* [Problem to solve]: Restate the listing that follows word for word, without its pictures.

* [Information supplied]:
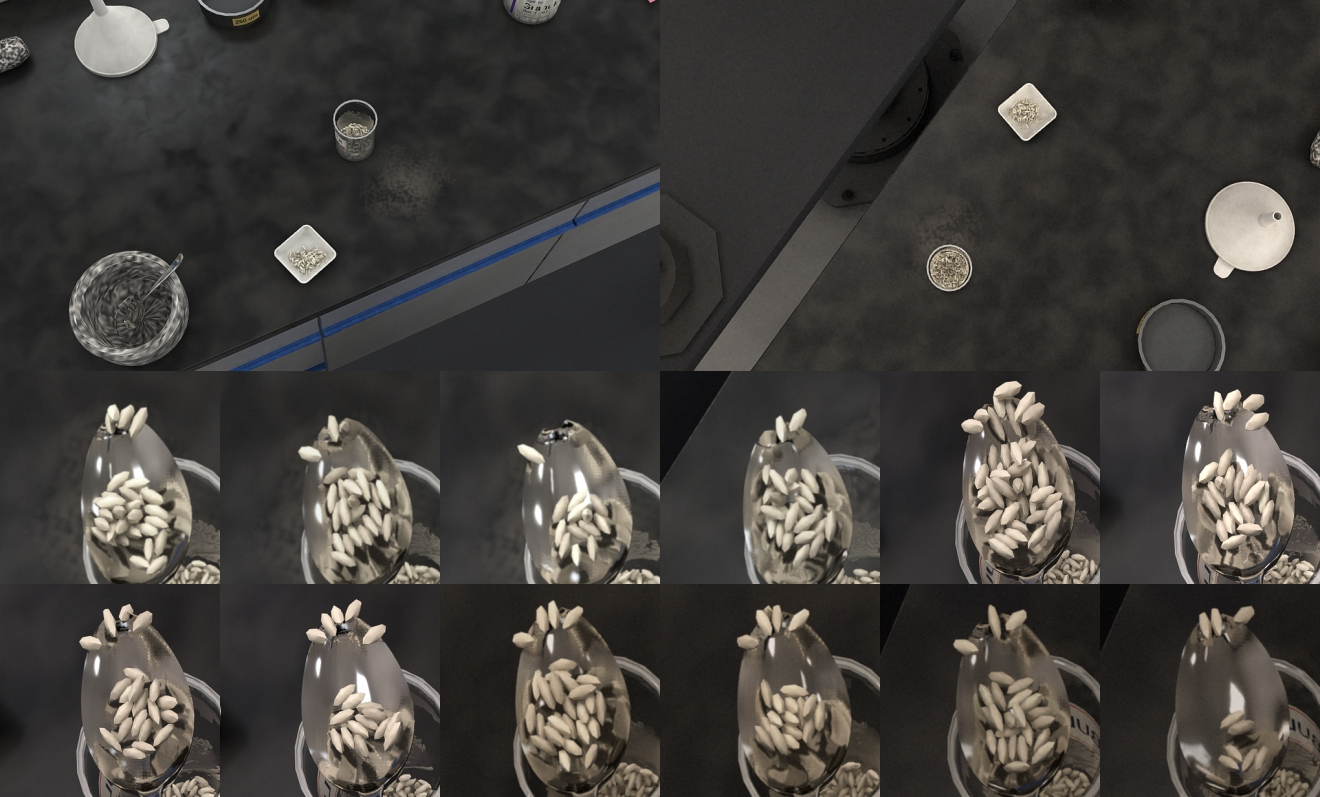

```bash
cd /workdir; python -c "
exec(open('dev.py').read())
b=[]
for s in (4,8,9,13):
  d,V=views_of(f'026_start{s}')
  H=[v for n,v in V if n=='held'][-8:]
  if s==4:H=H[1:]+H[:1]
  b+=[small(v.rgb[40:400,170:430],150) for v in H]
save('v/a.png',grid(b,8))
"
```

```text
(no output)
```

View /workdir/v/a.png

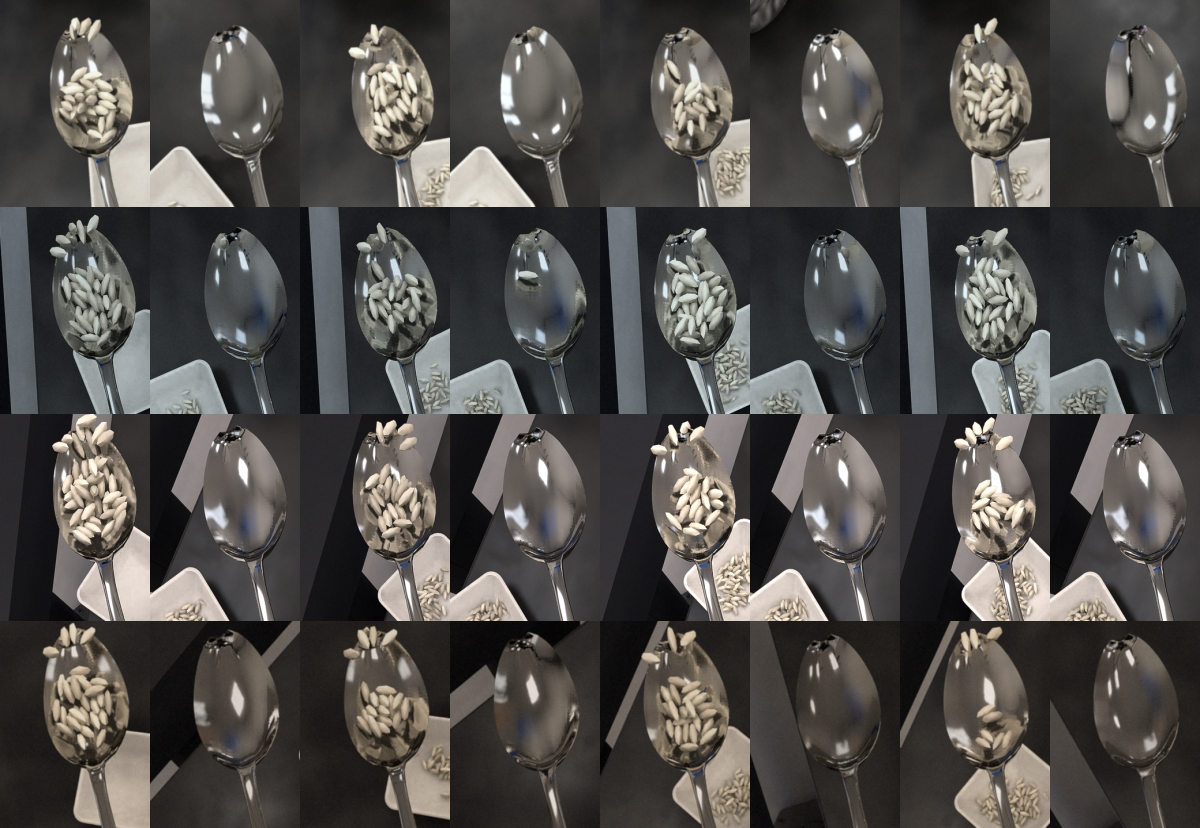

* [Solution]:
```bash
cd /workdir; python -c "
exec(open('dev.py').read())
b=[]
for s in (4,8,9,13):
  d,V=views_of(f'026_start{s}')
  H=[v for n,v in V if n=='held'][-8:]
  if s==4:H=H[1:]+H[:1]
  b+=[small(v.rgb[40:400,170:430],150) for v in H]
save('v/a.png',grid(b,8))
"
```

```text
(no output)
```

View /workdir/v/a.png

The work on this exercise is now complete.